A third soldier, a serviceman, had been hit in the back. He groaned as doctors placed him on a bed, took off a stained dressing and cleaned his two-day-old injury from fragments. Wrapped in a foil blanket, he used a mobile phone to call his sister. “A piece of mortar hit me. The cause was a deflected projectile. I’m OK,” he informed her. What were his plans now? “To recover. This may require a few months. Subsequently, to return to my military group. Someone must defend our nation,” he said.
Medical staff treat Taras Mykolaichuk, who was hit in the dorsal area by a fragment of artillery shell.
Over the past years, enemy forces has repeatedly targeted hospitals, clinics, obstetric units and ambulances. Per international monitors, 261 medical personnel have been fatally attacked in almost 2,000 attacks. This subterranean hospital is built from four reinforced shelters, with timber beams, earth and sand placed above reaching the surface. It can withstand impacts from large-caliber projectiles and even multiple eight-kilogram explosive devices dropped by aerial means.

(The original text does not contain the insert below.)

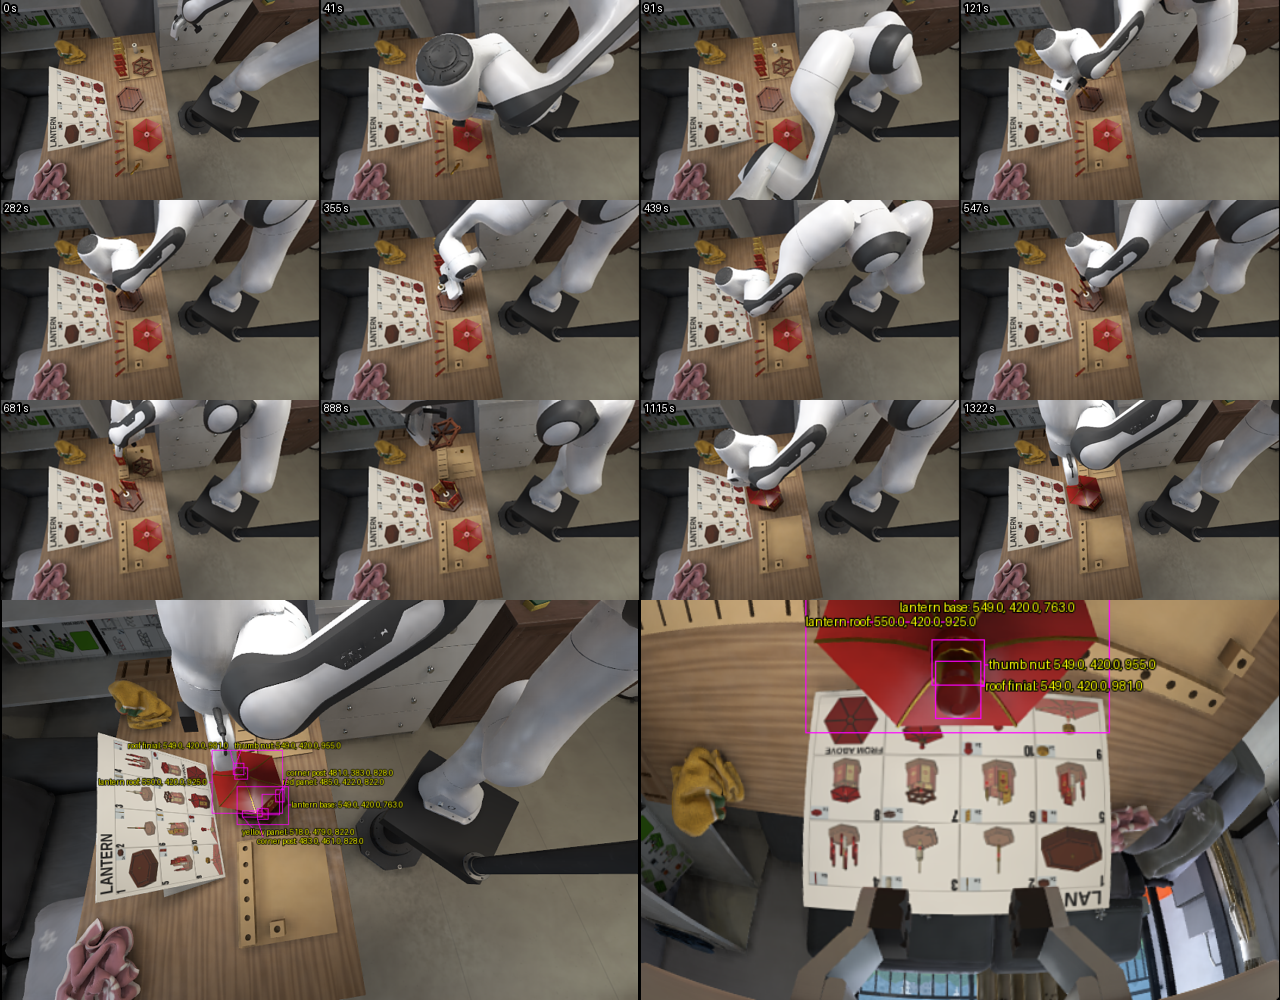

The Ukrainian industrial group, which funded the construction, intends to erect twenty facilities in total. The head of Ukraine’s security agency and former defence minister, Rustem Umerov, said they would be “vitally essential for saving the lives of our armed forces and supporting defenders on the battlefront.” The company referred to the initiative as the “most ambitious and challenging” it had implemented after the enemy's military offensive.
One of the facility's surgical rooms.
Holovashchenko, explained some injured personnel had to wait hours or even multiple days before they could be transported due to the danger of air assaults. “Our facility received a pair of severely injured casualties who arrived at the early hours. I had to carry out a double amputation on one of them. The soldier's tourniquet had been applied for such an extended period there was no alternative.” What is his method with traumatic operations? “My career in healthcare for two decades. One must concentrate,” he said.
Orderlies transported Mykolaichuk up the tunnel and into an ambulance. The transport was parked under a shrub. He and the two other soldiers were taken to the city of a major city for additional medical care. The subterranean hospital staff paused for rest. The hospital’s orange feline, Vasilevs, padded toward the doorway to await the next arrivals. “We are open around the clock,” Holovashchenko stated. “It doesn’t stop.”